收音机里播放着《五五宪草》的条文,女播音员的声音甜得发腻:“。。。。。。中华民国主权属于国民全体。。。。。。”

程添锦突然关掉收音机。玻璃杯里的牛奶映出他冷笑的嘴角:“连选举都要‘由政府指定候选人’。”

林烬把涂满批注的宪草文本塞进怀表夹层:“至少。。。。。。”他顿了顿,“延安那边,张学良已经松口了。”

阳光透过纱帘照进来,怀表盖上的“程林氏”三个字闪闪发亮。

五月的梧桐絮飘进窗台,落在未合拢的《生活日报》上。头条右下角,印着明日文艺界游行的时间地点。

程添锦突然按住林烬的手:“今天别去码头。”

“知道。”林烬反手与他十指相扣,“我去给望儿他们买麦芽糖。”

他笑得轻松,却把藏着密件的怀表攥得死紧。

窗外,卖报童的声音渐行渐远:

“看报看报!《生活日报》揭露日军走私白银!”

1936年6月上海街头

六月的日头毒辣,但比不过游行者心中的火。

林时站在示威队伍的最前排,十七岁的少年个头已经蹿得比林烬还高。

他手里举着连夜赶制的标语牌,墨汁淋漓的“停止内战,一致抗日”被汗水浸得微微晕开。沫沫紧紧挨着他,红头绳扎起的辫子在阳光下晃得像团火,她正把油印的传单塞进路人手里,声音清亮:

“华北危急!中国人不打中国人!”

街角突然响起刺耳的哨声。印度巡捕的警棍和青帮流氓的砍刀同时逼近,人群瞬间骚动起来。

“蹲下!”

林时一把将沫沫护在身下。砖头擦着他耳畔飞过,砸在后面日本商社的橱窗上,玻璃碎裂声混着“打倒汉奸”的怒吼炸开。

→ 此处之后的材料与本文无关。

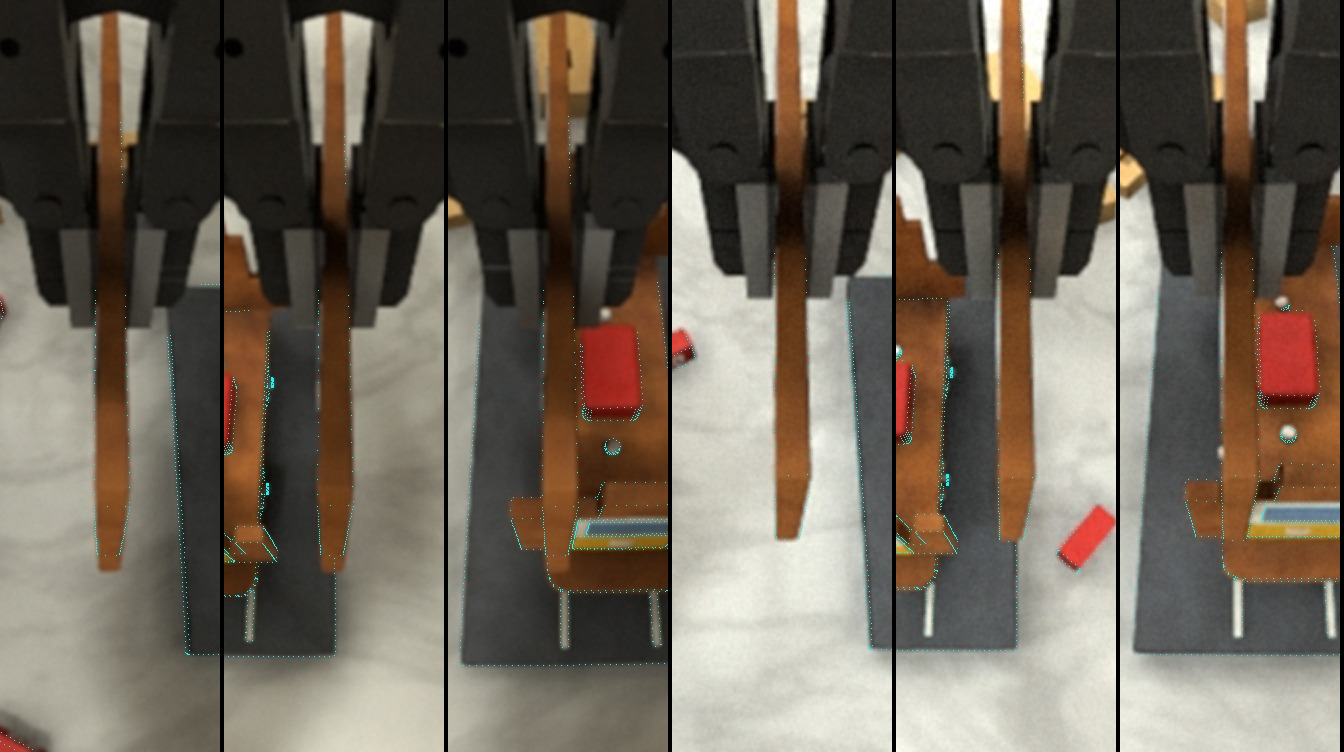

沫沫从怀里掏出个小铁罐,猛地砸向追打学生的便衣——辣椒粉在热风中爆开,呛得几个特务涕泪横流。这是秦逸兴教她的“防身术”。

明德书店密室

鲁迅的手稿摊在桌上,字迹比往日更潦草。程添锦逐字辨认着《中国文艺工作者宣言》的修改意见,眼镜链垂在泛黄的纸页上。

“先生咯血更严重了。”张冠清把新到的药包推过来,上面印着日本商行的标志——顾安从走私船里调包的盘尼西林,“特务盯上了大陆新村,得换个地方印宣言。”

林烬掀开地板暗格,露出连夜刻好的蜡版:“闸北纱厂的女工们答应掩护印刷机。”

突然,后门传来三长两短的敲门声。